44 Pekerja Migran Asal Pamekasan Isolasi Covid-19 di Asrama Haji Sukolilo

Oleh Liputan6.com pada 30 Apr 2021, 06:19 WIB
Diperbarui 30 Apr 2021, 06:19 WIB
Cara Indramayu Hadapi Pekerja Migran Mudik Ditengah Covid-19
Perbesar
Ilustrasi kepulangan TKI

Liputan6.com, Surabaya - Sebanyak 44 orang pekerja migran Indonesia (PMI) asal Pamekasan, Madura, yang baru tiba dari tempat kerjanya di luar negeri, kini menjalani isolasi di Asrama Haji Sukolilo Surabaya.

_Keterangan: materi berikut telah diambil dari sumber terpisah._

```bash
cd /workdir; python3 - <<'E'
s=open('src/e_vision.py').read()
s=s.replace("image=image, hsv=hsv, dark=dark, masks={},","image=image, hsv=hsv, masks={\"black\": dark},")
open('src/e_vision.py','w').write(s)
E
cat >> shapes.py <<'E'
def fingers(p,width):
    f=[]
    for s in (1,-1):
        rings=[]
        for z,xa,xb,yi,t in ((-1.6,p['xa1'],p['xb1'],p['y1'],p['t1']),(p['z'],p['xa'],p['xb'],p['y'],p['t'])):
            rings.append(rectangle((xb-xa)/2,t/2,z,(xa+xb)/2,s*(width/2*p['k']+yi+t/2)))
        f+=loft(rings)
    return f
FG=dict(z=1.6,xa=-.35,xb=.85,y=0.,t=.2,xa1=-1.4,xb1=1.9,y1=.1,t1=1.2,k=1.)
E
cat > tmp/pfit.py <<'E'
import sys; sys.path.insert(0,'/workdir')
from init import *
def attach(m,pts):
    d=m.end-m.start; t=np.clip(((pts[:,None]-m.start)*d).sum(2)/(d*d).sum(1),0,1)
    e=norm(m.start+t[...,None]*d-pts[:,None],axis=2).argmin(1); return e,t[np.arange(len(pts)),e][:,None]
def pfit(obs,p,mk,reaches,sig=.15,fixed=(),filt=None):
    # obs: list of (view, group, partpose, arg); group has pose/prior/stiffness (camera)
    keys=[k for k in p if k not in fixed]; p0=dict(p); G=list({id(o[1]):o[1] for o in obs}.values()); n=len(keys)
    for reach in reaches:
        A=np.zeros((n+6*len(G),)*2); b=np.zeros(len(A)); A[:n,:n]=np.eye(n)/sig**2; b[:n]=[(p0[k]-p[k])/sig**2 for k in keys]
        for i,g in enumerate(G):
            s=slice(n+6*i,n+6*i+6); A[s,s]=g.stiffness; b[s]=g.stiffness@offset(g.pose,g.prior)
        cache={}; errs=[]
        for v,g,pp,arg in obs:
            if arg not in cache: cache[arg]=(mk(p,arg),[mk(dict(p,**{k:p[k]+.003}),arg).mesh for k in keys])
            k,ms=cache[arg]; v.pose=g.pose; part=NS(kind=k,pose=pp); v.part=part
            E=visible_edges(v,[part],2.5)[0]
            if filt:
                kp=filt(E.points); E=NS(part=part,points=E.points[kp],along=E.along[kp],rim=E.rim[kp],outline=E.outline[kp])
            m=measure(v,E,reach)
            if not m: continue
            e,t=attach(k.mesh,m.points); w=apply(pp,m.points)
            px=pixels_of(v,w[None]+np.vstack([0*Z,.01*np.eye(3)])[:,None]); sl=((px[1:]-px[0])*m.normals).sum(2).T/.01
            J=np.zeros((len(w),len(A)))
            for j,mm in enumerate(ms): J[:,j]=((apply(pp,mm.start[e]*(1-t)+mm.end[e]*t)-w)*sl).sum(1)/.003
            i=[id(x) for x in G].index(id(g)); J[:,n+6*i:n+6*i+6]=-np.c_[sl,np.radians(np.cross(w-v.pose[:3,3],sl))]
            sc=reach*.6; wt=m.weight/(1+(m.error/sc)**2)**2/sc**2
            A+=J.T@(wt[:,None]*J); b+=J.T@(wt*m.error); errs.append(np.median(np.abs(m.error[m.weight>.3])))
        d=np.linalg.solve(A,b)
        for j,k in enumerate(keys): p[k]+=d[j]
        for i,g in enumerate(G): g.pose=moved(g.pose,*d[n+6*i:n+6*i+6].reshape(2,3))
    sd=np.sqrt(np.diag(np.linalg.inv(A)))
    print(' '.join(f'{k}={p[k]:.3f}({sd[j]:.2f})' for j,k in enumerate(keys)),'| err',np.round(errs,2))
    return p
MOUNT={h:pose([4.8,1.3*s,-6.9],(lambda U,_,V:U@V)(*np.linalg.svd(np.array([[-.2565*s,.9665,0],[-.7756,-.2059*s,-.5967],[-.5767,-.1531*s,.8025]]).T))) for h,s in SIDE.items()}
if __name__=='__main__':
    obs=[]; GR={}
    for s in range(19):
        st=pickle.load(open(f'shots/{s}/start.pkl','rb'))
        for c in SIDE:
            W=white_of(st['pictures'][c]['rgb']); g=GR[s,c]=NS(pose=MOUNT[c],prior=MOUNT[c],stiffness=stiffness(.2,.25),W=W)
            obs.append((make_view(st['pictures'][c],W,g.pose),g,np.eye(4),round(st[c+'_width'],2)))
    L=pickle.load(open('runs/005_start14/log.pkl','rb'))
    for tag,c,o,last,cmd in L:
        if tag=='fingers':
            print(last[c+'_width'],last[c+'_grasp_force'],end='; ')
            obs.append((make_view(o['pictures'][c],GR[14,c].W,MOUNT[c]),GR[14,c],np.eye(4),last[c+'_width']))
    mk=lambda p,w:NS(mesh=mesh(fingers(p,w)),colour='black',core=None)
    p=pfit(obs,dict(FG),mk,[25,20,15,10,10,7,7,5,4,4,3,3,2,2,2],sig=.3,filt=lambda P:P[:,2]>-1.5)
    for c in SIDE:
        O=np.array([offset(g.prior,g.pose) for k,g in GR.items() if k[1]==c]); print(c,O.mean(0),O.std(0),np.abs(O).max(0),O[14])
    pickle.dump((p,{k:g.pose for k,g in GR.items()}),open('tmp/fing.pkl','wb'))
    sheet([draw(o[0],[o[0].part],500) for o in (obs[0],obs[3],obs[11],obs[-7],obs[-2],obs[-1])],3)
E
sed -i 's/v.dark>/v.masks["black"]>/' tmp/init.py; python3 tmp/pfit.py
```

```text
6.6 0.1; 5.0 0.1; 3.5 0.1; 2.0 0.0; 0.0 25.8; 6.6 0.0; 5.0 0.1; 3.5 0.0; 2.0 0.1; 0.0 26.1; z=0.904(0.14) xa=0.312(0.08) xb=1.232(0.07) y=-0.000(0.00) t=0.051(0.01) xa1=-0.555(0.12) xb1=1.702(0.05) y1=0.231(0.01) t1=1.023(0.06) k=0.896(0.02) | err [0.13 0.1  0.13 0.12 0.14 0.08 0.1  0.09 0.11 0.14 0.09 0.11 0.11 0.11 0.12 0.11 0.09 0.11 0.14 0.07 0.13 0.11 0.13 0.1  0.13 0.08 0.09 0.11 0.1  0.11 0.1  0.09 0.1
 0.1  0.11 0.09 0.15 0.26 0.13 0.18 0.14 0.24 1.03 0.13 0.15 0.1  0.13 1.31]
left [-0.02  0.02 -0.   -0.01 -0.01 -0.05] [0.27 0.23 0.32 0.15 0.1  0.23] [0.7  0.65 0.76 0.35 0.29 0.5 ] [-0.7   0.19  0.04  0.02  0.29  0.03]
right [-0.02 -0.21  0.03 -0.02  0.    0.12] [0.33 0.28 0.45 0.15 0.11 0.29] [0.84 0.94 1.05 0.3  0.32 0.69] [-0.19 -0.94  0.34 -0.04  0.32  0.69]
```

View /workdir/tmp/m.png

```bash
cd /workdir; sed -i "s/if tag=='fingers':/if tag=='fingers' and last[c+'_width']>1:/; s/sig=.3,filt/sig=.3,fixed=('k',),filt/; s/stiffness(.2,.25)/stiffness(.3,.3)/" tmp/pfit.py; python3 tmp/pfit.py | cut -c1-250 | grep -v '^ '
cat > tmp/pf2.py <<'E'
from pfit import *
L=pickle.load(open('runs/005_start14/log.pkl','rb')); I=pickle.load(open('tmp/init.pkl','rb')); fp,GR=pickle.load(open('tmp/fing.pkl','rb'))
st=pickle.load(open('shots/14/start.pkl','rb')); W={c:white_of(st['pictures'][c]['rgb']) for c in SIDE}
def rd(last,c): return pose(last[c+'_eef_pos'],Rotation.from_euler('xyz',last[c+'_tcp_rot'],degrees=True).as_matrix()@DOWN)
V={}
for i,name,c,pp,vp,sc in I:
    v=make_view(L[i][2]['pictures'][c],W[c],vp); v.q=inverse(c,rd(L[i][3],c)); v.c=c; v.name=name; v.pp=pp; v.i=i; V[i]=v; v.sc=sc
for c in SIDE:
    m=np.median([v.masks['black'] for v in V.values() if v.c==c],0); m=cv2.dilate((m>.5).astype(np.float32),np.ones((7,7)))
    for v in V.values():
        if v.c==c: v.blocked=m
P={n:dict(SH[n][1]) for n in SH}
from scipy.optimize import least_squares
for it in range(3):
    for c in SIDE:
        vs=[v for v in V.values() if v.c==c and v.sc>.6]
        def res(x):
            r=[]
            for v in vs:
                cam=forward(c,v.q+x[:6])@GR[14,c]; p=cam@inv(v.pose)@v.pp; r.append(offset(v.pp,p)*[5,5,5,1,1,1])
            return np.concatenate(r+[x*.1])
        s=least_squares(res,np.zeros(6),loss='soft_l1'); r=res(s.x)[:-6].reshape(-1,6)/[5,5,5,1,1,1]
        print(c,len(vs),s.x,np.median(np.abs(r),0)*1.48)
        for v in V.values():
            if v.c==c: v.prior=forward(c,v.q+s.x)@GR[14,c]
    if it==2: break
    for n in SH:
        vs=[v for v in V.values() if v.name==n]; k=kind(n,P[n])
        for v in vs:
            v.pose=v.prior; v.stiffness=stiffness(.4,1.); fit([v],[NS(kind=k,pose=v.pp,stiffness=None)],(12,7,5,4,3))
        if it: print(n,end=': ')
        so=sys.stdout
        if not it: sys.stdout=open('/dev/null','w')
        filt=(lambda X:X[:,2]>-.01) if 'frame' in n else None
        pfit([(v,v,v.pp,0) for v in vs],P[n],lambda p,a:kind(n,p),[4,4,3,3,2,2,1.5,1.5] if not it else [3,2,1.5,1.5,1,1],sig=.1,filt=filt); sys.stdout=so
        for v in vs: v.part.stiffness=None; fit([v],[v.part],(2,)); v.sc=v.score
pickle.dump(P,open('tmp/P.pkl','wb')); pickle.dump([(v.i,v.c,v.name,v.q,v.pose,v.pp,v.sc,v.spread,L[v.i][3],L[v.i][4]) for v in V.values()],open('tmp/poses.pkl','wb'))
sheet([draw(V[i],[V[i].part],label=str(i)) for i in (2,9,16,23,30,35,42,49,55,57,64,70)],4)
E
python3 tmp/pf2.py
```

"Pekerja migran Indonesia itu diisolasi di Surabaya selama dua hari, dan setelah itu, akan menjalani isolasi lanjutan di Kabupaten Pamekasan selama tiga hari," kata Kepala Bidang (Kabid) Pencegahan dan Pengendalian Penyakit Dinas Kesehatan Kabupaten Pamekasan Nanang Suyanto di Pamekasan, Kamis (29/4/2021) seperti dikutip dari Antara.

Pekerja migran itu berasal dari sejumlah kecamatan di Kabupaten Pamekasan, atara lain dari Kecamatan Batumarmar, Pasean, Waru dan Palengaan.

Dinkes Pamekasan saat ini tengah berkoordinasi dengan tim Satgas COVID-19 setempat guna menyambut kedatangan pekerja migran itu di Kabupaten Pamekasan setelah selesai menjalani isolasi di Surabaya.

"Isolasi di Surabaya itu sebagai pendataan dari semua pekerja migran dari sejumlah kabupaten/kota di Jawa Timur," katanya.

Sebanyak 44 orang pekerja migran yang menjalani isolasi itu merupakan sebagian dari total 404 orang pekerja migran yang tiba di Bandara Internasional Juanda, dari sejumlah negara yang kini menjalani isolasi di Asrama Haji Sukolilo, Surabaya.

"Kalau dari Pamekasan ini, dari informasi yang disampaikan Pemprov Jatim kepada kami, umumnya merupakan pekerja migran Indonesia yang bekerja di Malaysia dan Singapura," katanya.

Scroll down untuk melanjutkan membaca

Lanjut Isolasi di Rumah

Sementara itu, lokasi isolasi bagi pekerja migran yang pulang dari Malaysia dan Singapura itu akan ditempatkan di Islamic Center Pamekasan.

"Di hari terakhir akan dilakukan tes usap, dan apabila ada yang positif, maka langsung diisolasi di RSUD Pamekasan," katanya.

Jika negatif, maka petugas akan meminta mereka isolasi mandiri di rumahnya masing-masing selama 14 hari, dan akan dipantau selama waktu yang telah ditentukan itu, demikian Nanang Suyanto.